If you have read any of the interviews here and my or Russ’s articles in the past, it should be obvious how important knowledge of the domain is when you are going to automate something. Before I came into IT, I worked in the automotive industry with safety products such as airbags, belts etc. I would like to tell a story from that time that relates to what we are doing today with network automation. Sometimes viewing something from another perspective can help clarify concepts in another domain.
Companies like to make money. And save money. That’s kind of the point of running a business. What we would do at the company I worked for was to assemble the airbag into the correct steering wheel, packaging protective curtains that protect against glass splitter in a crash etc. Most of this work is not very complex and is therefore subject to be automated. Before automating though there are many things to consider.
Does it make sense to automate? How many products are we shipping? Can we ship more when we automate? Can we lower the cost by automating? Can we decrease the number of faults when automating?
The number of products we would ship would depend on the number of cars ordered for the car vendors we were supplying to. Producing more airbags won’t do anything good unless more cars get ordered. Using automation to produce more is not an issue in that case as we were able to meet the demands by doing it manually. The same holds true in a network. If the networking team can keep up today, then automating for speed is not the main goal.

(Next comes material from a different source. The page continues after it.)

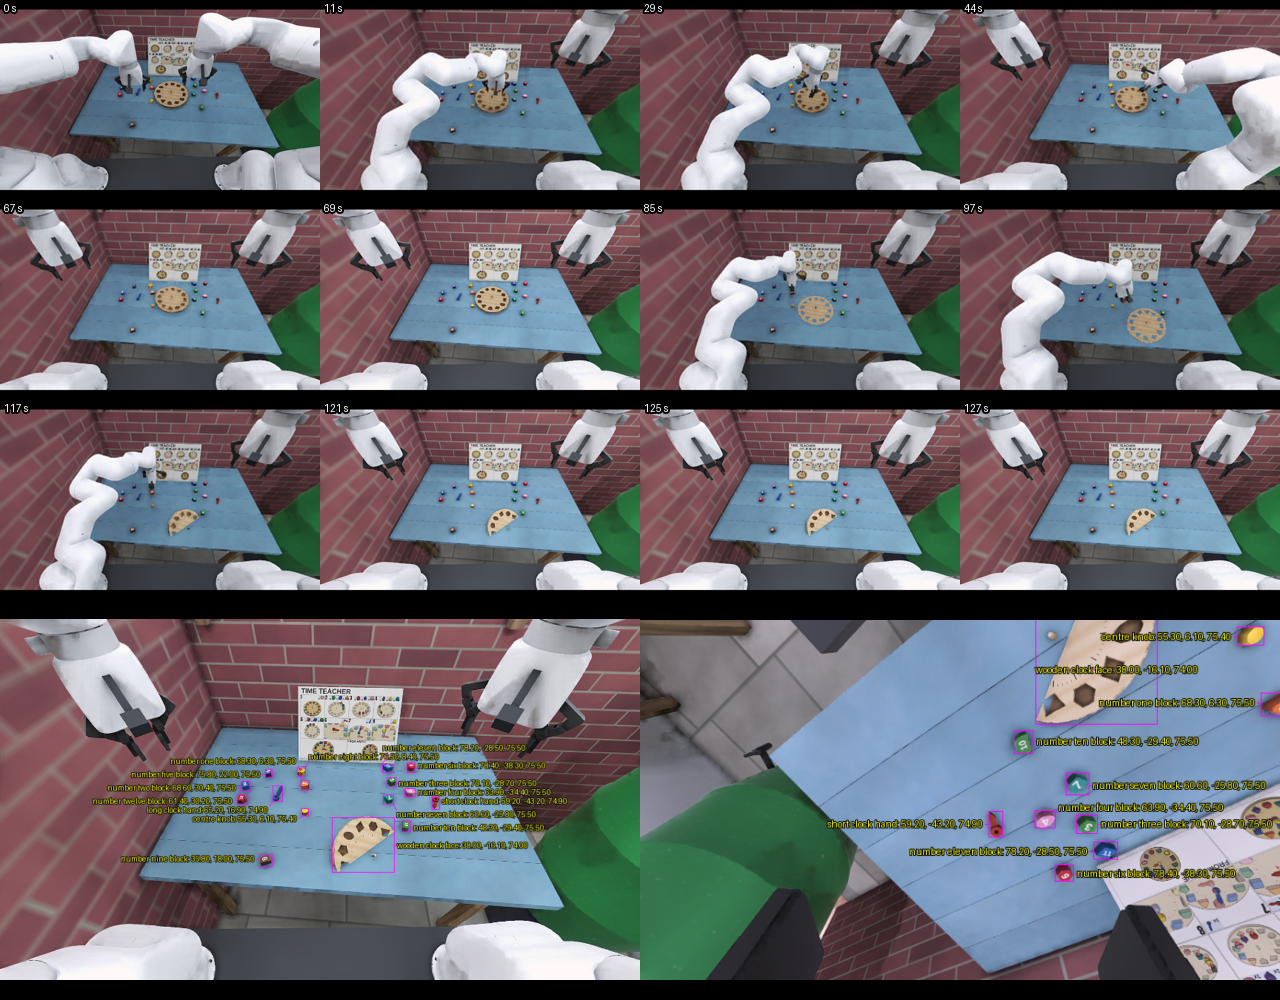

So what about cost? How much does it cost to produce one airbag? This depends on materials used, number of staff involved in producing it, salaries, number of faulty units, people on sick leave and a lot of factors. If the cost of producing one unit is made up of 95% materials and 5% other costs, then automation may not do a lot. If on the other hand the cost is 20% materials and 80% other costs, there’s a lot go be gained by automating. In network automation, the goal is generally to decrease the OPEX by having fewer people operating the network. Going through the same thing that happened in server virtualization where a server admin today can handle a lot more servers.
So before implementing automation in the automative industry, someone had to calculate the benefit of doing it. A person would visit the factory and time different sequences. How much time does it take to pick up that part from the belt? How much time does it take to screw the screws? How much time does it take to package it and scan the bar code? What’s the total time of producing one unit? This data would then be used to compare both costs and time saved by building a machine to do the same thing. With network automation this would be how long it takes to provision a VLAN? How much time to update an ACL? How much time to update devices with a NTP server? Keep in mind that this may be quick on a few devices but can take a lot of time in a large network.

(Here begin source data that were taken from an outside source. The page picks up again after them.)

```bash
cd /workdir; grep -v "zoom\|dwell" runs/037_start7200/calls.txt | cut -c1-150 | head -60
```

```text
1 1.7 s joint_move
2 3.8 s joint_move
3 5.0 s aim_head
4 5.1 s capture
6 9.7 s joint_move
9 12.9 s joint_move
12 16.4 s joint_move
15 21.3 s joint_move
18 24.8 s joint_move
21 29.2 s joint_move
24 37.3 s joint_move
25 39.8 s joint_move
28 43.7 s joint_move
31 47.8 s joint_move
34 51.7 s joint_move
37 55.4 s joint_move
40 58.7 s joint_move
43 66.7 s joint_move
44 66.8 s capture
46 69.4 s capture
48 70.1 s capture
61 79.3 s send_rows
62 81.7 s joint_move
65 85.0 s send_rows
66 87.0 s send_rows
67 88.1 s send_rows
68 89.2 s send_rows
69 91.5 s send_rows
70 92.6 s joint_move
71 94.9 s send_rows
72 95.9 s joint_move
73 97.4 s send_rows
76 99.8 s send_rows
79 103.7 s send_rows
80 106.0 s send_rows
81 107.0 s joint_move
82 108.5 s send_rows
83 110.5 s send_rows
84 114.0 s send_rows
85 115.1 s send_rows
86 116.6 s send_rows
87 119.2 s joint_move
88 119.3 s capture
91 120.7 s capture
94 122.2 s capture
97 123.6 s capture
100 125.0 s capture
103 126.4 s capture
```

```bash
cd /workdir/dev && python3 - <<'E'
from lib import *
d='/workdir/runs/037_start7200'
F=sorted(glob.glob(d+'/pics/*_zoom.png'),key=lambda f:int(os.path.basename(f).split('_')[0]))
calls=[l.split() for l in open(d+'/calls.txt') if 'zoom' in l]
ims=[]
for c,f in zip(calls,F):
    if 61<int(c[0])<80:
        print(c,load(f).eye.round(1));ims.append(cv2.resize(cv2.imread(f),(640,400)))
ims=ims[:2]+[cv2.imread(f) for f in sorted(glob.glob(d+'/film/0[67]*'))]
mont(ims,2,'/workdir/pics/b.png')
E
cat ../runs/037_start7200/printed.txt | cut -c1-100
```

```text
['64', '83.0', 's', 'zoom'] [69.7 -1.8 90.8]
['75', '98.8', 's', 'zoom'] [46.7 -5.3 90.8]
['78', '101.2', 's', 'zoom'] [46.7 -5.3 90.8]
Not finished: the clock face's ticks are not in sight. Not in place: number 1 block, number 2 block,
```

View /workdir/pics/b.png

When thinking about automation, it’s easy to visualize the benefits and sometimes the challenges are not given as much consideration. Going back to the example above. The human is far superior than machines in some areas, especially if the machine hasn’t been “trained”. One example is that a human can see if the finish on the airbag is poor because it got scraped by a sharp item. A machine can’t see anything. It needs a camera and it needs software that says which one’s are good and which one’s are bad. This is far more complex than it sounds and often generates a lot of false positives, especially in the beginning. This must be taken into consideration because shipping faulty items is a risk and can increase the cost of doing business, not to mention that shipping faulty products could risk human lives. Another example is that a human can screw a screw and know when the screw is in place. A machine needs to measure the momentum in Nm to know when it’s done. It would be better for the human to also do this and this was normally done but the point is that the human has builtin senses it can use to know when something is done while the machine does not. The same holds true in network automation. A human while logged in can notice if something is not behaving as it normally does. If a command didn’t “take”. If something got logged to the TTY. A script running needs additional logic to capture this.

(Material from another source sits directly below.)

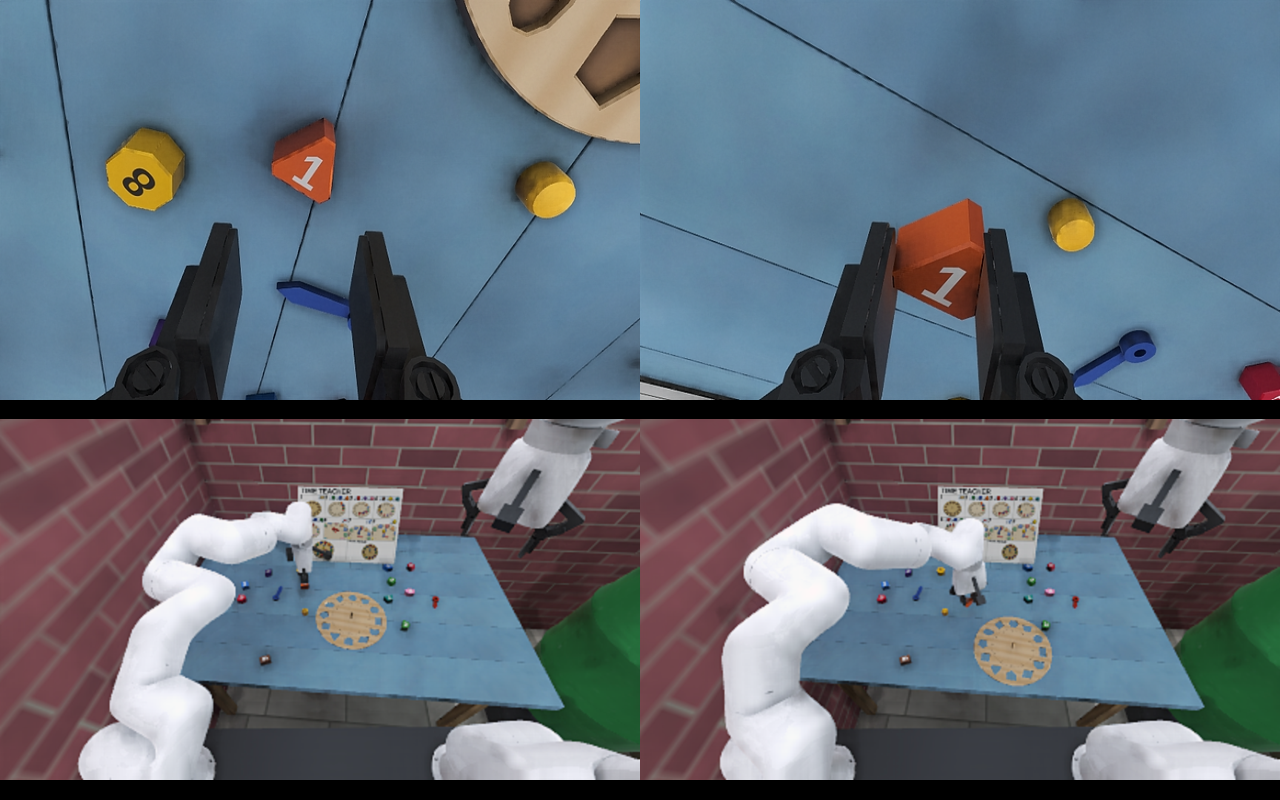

The point of this post is that automating networks is not much different than automating other things. We tend to develop tunnel vision and don’t learn the lessons of the past. We have been automating things for a long time and there’s nothing special about automating networks. I’m not against automating networks. Not at all. But we have to be intelligent about what we do. Does it make sense to automate this part? Can we move faster? Can we be more accurate? Can we free time for our engineers to work on more challenging work? If the ROI is there, go for it! But don’t ignore lessons of the past. Don’t think that automating networks is a special snow flake. Don’t automate if the use case is not there.